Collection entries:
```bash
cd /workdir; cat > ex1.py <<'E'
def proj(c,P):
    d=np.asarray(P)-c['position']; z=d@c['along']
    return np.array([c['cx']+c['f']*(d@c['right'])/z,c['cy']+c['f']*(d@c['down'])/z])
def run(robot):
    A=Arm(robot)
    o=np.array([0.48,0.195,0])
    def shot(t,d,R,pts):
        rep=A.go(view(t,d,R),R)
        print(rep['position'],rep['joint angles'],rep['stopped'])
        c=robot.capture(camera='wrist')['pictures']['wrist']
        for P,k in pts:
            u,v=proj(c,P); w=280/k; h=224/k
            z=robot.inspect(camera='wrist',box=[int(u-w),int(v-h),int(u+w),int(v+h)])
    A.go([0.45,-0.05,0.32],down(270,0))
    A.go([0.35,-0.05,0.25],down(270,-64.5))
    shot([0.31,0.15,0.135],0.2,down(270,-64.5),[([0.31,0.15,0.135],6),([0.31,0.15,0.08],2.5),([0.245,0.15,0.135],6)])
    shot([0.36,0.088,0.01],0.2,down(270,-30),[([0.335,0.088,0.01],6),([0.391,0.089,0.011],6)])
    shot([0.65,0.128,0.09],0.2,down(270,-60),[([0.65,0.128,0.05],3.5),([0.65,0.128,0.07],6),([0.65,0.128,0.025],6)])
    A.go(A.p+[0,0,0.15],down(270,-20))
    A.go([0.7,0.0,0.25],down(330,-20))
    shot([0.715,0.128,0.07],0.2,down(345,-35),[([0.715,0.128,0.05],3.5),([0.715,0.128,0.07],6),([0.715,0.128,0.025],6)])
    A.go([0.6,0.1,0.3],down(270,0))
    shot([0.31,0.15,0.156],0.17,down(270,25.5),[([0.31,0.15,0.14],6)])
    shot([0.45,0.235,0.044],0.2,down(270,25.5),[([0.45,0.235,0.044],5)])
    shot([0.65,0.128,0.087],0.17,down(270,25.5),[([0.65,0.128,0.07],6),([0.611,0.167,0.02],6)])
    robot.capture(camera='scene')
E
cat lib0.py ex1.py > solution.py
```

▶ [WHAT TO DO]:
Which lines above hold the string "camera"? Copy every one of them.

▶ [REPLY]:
        c=robot.capture(camera='wrist')['pictures']['wrist']
            z=robot.inspect(camera='wrist',box=[int(u-w),int(v-h),int(u+w),int(v+h)])
    robot.capture(camera='scene')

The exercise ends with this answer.